The Hartlib Circle was the correspondence network set up in Western and Central Europe by Samuel Hartlib, an intelligencer based in London, and his associates, in the period 1630 to 1660. Hartlib worked closely with John Dury, an itinerant figure who worked to bring Protestants together.

J. T. Young writes:

At its nexus, it was an association of personal friends. Hartlib and Dury were the two key figures: Comenius, despite their best efforts, always remained a cause they were supporting rather than a fellow co-ordinator. Around them were Hübner, Haak, Pell, Moriaen, Rulise, Hotton and Appelius, later to be joined by Sadler, Culpeper, Worsley, Boyle and Clodius. But as soon as one looks any further than this from the centre, the lines of communication begin to branch and cross, threading their way into the entire intellectual community of Europe and America. It is a circle with a definable centre but an almost infinitely extendable periphery.

Examples given of the "periphery" are John Winthrop and Balthazar Gerbier.

Educational reform was topical and central to the pansophist programme.

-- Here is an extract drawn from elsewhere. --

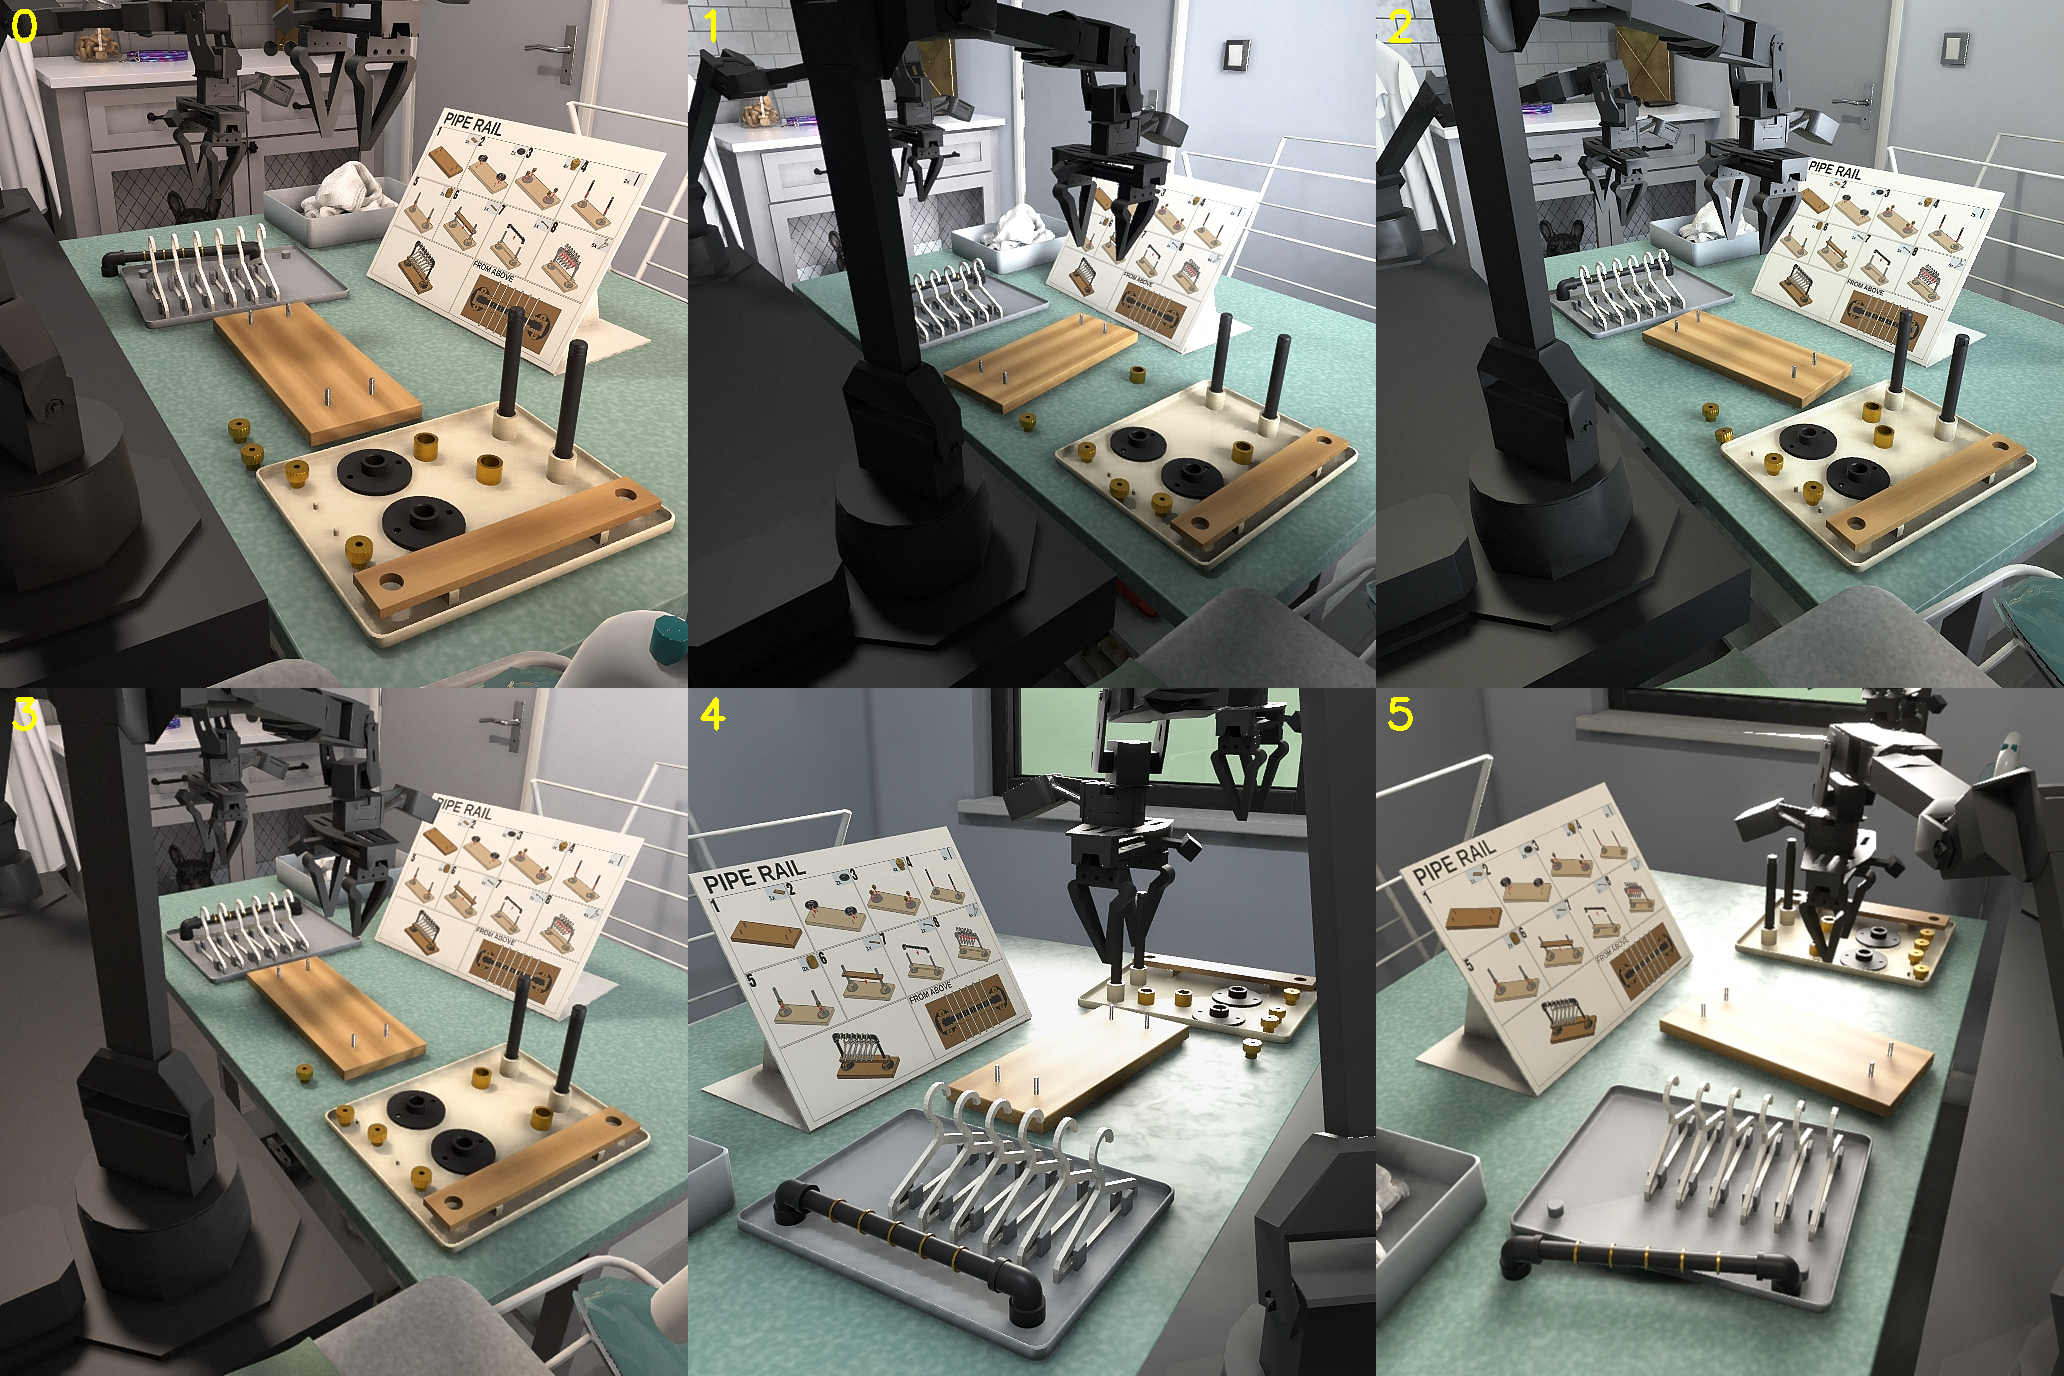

Hartlib compiled a list of "advisers", and updated it. It included Jeremy Collier, Dury, Thomas Horne, Marchamont Nedham, John Pell, William Rand, Christian Ravius, Israel Tonge, and Moses Wall. The staff proposed for Durham College was influenced by the Circle's lobbying. John Hall was another associate who wrote on education. In the period 1648–50 many works on education appeared from Circle authors (Dury, Dymock, Hall, Cyprian Kinner, Petty, George Snell, and Worsley).

A letter from Hartlib to John Milton prompted the tract Of Education (1644), subtitled To Master Samuel Hartlib. But Milton's ideas were quite some way from those of the Comenians.

Individuals involved with the Hartlib Circle played an important role in Sweden's scientific revolution, as they travelled to consult on educational and religious reform, as well as tutored Swedish students who were sent abroad.

Robert Boyle referred a few times in his correspondence to the 'Invisible College'. Scholarly attention has been paid to identifying this shadowy group. The social picture is not simplistic, since en masse Hartlib's contacts had fingers in every pie.